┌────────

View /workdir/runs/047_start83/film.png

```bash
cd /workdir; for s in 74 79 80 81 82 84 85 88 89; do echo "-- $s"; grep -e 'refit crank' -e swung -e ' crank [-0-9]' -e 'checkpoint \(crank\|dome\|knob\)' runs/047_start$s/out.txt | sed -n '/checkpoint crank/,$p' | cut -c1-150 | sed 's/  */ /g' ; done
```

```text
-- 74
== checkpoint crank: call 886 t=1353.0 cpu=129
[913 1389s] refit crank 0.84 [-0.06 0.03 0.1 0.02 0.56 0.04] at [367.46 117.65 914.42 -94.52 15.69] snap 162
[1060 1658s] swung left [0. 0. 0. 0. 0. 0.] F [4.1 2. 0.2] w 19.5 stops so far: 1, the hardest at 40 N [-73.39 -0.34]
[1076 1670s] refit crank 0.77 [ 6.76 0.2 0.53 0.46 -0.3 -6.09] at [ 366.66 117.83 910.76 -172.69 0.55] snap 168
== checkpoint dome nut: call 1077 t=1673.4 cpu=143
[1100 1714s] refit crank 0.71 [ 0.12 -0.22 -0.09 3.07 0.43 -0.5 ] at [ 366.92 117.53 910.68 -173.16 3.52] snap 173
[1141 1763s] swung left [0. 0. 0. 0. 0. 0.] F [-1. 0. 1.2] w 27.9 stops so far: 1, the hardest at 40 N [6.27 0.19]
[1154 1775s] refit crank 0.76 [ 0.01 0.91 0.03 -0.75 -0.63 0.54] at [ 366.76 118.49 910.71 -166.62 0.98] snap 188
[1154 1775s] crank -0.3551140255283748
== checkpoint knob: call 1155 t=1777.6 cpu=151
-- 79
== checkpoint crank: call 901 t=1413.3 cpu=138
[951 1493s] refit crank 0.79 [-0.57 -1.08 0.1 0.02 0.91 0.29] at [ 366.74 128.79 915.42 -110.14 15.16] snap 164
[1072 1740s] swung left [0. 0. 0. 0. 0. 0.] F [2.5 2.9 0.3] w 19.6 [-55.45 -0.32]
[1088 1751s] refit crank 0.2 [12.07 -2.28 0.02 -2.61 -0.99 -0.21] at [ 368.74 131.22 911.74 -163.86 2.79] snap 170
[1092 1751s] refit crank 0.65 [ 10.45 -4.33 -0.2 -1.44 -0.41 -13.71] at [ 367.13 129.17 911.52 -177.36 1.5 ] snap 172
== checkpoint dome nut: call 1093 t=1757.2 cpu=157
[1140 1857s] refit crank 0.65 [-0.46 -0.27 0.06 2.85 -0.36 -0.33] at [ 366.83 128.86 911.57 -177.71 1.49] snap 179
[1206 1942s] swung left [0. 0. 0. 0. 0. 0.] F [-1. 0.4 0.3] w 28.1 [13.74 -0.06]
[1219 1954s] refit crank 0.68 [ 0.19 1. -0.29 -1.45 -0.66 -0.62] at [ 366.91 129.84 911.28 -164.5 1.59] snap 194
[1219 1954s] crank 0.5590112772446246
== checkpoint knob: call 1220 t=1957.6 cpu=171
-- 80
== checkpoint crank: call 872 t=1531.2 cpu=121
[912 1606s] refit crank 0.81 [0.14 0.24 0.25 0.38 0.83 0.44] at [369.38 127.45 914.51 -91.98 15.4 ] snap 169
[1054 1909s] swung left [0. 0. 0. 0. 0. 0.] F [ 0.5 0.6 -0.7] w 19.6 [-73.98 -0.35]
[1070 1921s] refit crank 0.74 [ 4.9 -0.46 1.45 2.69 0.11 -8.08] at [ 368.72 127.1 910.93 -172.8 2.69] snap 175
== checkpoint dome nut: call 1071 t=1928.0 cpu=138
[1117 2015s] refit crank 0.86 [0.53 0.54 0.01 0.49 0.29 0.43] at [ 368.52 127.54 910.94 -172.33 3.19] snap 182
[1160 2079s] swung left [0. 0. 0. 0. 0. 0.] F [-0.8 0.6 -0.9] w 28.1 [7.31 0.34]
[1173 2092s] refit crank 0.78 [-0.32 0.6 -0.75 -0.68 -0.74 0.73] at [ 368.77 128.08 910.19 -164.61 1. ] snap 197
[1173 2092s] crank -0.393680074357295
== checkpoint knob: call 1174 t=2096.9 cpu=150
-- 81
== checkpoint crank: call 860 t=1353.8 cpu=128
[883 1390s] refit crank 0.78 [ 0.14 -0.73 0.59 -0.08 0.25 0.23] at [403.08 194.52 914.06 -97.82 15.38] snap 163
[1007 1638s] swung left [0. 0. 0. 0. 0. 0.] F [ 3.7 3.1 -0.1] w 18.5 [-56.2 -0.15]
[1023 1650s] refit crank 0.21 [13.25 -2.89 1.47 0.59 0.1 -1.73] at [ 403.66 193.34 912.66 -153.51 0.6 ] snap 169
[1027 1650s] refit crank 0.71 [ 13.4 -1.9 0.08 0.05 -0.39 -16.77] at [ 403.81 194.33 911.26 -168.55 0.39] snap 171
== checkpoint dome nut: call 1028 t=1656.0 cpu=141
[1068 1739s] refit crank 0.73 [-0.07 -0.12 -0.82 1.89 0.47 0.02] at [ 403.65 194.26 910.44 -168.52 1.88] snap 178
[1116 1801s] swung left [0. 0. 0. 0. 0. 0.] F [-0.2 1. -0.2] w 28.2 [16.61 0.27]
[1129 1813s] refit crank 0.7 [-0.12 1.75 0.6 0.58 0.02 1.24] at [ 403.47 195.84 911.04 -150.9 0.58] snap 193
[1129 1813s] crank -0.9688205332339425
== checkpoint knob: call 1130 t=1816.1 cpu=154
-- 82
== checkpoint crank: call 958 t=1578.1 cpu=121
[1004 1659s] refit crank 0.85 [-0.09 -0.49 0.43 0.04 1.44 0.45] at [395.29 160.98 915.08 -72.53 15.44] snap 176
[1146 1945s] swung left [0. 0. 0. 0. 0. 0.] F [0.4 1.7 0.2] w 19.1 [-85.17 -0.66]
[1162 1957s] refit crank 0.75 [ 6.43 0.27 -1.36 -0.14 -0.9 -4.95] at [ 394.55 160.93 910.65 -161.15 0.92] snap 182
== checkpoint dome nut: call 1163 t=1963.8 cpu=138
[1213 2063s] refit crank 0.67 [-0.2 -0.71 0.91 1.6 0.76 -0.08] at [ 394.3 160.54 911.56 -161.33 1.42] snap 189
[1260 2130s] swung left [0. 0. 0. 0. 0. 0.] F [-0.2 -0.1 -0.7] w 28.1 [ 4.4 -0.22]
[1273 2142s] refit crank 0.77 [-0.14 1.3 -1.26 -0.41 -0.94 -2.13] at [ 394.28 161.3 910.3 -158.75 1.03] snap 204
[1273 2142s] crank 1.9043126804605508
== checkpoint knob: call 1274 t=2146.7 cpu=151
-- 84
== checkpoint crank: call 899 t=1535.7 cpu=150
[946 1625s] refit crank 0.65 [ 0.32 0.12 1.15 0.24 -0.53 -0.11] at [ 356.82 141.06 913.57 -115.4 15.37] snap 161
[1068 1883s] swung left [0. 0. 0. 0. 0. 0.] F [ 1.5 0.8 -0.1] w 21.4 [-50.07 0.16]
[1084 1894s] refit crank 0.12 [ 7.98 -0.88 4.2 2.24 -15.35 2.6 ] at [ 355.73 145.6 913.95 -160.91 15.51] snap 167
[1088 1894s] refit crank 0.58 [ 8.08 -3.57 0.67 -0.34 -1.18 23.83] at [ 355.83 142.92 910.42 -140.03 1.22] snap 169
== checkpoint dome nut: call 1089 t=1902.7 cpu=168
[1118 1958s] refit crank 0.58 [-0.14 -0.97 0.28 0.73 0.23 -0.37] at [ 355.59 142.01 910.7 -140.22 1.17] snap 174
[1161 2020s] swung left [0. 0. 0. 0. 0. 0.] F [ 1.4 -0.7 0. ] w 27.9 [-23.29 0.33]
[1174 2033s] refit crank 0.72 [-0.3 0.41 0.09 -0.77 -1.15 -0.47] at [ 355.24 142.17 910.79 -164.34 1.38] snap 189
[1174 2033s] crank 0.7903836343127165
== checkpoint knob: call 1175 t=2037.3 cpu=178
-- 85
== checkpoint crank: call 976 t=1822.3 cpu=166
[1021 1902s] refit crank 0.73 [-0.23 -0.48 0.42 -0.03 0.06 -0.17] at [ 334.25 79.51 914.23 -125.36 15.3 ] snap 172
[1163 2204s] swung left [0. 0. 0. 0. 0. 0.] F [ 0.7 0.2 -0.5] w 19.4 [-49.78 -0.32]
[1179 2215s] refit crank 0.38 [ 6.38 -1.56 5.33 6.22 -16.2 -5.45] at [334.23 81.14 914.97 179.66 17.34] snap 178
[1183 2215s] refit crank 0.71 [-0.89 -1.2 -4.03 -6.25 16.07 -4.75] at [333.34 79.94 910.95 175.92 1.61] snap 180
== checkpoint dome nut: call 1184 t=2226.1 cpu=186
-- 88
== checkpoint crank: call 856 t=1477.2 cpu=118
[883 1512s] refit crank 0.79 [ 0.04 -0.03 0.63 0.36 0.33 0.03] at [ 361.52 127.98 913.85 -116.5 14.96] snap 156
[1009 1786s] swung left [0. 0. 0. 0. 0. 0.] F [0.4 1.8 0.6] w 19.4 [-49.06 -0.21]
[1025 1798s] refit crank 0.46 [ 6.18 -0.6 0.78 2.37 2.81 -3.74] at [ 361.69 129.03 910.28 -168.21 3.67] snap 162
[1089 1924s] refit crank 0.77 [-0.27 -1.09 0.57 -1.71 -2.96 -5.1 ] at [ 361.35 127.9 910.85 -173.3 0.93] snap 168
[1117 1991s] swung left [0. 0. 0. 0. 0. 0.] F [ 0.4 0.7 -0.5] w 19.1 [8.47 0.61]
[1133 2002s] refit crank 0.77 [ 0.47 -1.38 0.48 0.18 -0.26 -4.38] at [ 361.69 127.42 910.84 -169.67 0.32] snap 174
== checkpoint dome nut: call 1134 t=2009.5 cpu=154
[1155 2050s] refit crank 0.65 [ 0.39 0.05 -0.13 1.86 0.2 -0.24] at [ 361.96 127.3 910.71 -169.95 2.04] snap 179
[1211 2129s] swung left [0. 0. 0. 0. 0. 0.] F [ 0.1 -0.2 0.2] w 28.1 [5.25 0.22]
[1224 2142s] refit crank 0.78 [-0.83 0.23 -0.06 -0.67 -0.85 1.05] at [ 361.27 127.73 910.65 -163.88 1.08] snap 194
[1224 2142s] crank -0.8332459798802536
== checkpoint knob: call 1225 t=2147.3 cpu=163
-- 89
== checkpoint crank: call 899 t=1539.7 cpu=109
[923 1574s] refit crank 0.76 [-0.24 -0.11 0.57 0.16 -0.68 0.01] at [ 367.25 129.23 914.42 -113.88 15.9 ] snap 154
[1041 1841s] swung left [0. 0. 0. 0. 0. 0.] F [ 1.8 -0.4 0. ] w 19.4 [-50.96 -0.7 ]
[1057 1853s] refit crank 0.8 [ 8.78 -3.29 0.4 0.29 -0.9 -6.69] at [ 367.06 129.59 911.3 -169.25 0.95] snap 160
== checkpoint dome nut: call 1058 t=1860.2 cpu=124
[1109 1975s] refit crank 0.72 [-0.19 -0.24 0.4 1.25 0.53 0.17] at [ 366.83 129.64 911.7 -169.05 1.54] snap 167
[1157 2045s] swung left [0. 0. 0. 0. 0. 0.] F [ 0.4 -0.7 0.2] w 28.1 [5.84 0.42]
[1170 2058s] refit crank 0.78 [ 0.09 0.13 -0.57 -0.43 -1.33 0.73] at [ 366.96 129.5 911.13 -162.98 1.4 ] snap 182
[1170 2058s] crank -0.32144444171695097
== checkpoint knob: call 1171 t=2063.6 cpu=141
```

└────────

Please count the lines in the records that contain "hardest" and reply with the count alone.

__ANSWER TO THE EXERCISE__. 2